Trackback URL | Comments RSS Feed

  1. Bruce says:

    I’m trying to figure this out. I suppose the answer is “no.”

  2. artk says:

    “figuring out whether the US health care system conducts “too many” tests”

    It’s often said that the most expensive piece of medical equipment is a doctor’s pen. There are many doctors that don’t order more tests then necessary, but it’s clear that many order many more then is necessary. I would recommend you all reread Atul Gawande’s article about how one Texas town costs Medicare twice the national average per patient yet it’s outcomes are no better then average.
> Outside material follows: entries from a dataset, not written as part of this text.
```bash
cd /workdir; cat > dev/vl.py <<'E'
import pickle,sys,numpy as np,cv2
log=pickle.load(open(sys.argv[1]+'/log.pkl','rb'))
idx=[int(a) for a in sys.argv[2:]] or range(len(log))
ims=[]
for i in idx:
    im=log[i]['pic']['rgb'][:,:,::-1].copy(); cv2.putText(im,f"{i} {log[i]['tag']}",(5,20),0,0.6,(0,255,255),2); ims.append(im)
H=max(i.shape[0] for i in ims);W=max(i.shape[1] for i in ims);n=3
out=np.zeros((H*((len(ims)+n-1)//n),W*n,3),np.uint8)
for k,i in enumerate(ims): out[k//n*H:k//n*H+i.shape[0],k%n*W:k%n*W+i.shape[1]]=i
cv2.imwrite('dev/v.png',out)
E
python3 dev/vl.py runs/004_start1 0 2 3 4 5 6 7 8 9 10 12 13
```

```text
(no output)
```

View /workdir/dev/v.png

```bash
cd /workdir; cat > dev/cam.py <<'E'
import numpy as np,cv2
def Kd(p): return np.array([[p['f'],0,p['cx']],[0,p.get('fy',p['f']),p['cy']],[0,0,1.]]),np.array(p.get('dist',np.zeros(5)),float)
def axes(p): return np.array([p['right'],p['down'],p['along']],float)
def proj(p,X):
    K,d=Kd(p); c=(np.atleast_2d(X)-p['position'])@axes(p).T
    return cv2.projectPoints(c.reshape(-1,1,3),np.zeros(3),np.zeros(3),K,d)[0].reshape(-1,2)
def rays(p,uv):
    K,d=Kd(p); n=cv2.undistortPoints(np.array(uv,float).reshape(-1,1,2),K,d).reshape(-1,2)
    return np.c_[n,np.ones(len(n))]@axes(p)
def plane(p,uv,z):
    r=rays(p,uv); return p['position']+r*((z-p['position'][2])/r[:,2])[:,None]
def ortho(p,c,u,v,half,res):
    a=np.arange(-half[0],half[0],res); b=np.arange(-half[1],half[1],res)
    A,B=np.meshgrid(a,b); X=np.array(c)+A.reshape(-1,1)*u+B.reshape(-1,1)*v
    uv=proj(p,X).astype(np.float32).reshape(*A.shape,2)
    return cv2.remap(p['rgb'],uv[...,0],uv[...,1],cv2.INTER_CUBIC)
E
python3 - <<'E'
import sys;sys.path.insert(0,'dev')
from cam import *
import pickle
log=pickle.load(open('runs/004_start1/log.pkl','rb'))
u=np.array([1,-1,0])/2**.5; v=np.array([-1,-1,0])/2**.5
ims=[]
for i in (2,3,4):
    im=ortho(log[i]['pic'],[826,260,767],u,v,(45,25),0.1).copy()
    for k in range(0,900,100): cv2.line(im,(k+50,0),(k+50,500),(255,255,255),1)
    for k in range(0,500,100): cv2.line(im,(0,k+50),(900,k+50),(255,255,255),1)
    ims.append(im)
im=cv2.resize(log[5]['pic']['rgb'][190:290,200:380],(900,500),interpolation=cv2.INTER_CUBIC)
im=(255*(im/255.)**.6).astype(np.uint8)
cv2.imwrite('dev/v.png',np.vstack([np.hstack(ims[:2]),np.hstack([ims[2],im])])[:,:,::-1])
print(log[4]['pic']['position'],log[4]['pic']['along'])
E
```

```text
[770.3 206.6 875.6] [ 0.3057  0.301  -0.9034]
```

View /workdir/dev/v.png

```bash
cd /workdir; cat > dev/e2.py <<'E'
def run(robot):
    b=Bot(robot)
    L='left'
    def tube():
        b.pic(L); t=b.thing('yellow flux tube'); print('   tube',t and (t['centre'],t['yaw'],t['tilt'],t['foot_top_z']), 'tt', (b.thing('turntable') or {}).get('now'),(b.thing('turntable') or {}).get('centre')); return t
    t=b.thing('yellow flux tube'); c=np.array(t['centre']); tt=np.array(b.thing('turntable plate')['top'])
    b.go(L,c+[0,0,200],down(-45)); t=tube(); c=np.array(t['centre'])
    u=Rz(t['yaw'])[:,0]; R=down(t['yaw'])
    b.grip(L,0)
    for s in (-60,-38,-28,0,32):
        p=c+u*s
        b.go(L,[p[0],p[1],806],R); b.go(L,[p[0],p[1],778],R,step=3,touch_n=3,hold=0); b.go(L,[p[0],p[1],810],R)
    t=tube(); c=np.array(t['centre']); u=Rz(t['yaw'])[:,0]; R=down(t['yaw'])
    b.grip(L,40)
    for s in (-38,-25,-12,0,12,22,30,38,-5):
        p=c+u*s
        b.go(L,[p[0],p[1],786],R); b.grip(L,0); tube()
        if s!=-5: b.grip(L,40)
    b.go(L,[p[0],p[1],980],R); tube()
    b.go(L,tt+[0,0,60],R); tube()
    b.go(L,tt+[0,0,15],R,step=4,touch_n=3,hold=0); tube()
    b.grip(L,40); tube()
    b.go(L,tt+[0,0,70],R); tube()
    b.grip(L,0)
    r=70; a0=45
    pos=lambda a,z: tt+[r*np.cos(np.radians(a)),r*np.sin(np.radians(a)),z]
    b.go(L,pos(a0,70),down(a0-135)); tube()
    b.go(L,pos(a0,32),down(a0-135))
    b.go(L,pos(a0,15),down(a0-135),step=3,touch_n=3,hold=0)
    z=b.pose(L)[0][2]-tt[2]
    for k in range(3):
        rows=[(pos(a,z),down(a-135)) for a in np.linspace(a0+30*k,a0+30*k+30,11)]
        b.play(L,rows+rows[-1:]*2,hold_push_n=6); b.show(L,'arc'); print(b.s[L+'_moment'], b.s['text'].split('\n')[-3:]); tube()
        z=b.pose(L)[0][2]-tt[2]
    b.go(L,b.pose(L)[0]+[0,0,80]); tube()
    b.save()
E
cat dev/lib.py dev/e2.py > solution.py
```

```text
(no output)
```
    http://www.newyorker.com/reporting/2009/06/01/090601fa_fact_gawande?currentPage=all

  3. Tom H. says:

    The answer — proposed more than once at this site –is to liberate the doctor and the patient from the current payment system. I don’t know if doctors order too many tests, and if they do, I don’t know if the reason is income related, fear of malpractice lawsuits or simply an attitude that reasouces are free. I do know that the current system does not encourage either doctor or patient to do a cost-benefit calculation before making decisions.

  4. John Goodman says:

    artk: check out this post: http://www.john-goodman-blog.com/taking-another-look-at-mcallen/#more-4250

    Gawande was wrong. McAllen, Texas does not have extraordinary medical costs. It has extraordinarily high Medicare billings. It’s easy to guess why that is. It is a poor, border city in which the only people with insurance are on Medicare or Medicaid and Medicaid rates are dirt cheap.

    So it looks like the doctors there find ways of getting Medicare to pay for a lot of the fixed costs. The MRI scanner and other expensive pieces of equipment have to get paid for somehow. McAllen providers discovered how to get we taxpayers to foot the bill.

  5. Linda Gorman says:

    artK,

    Your evidence that it is clear that “many” physicians order more tests than is necessary?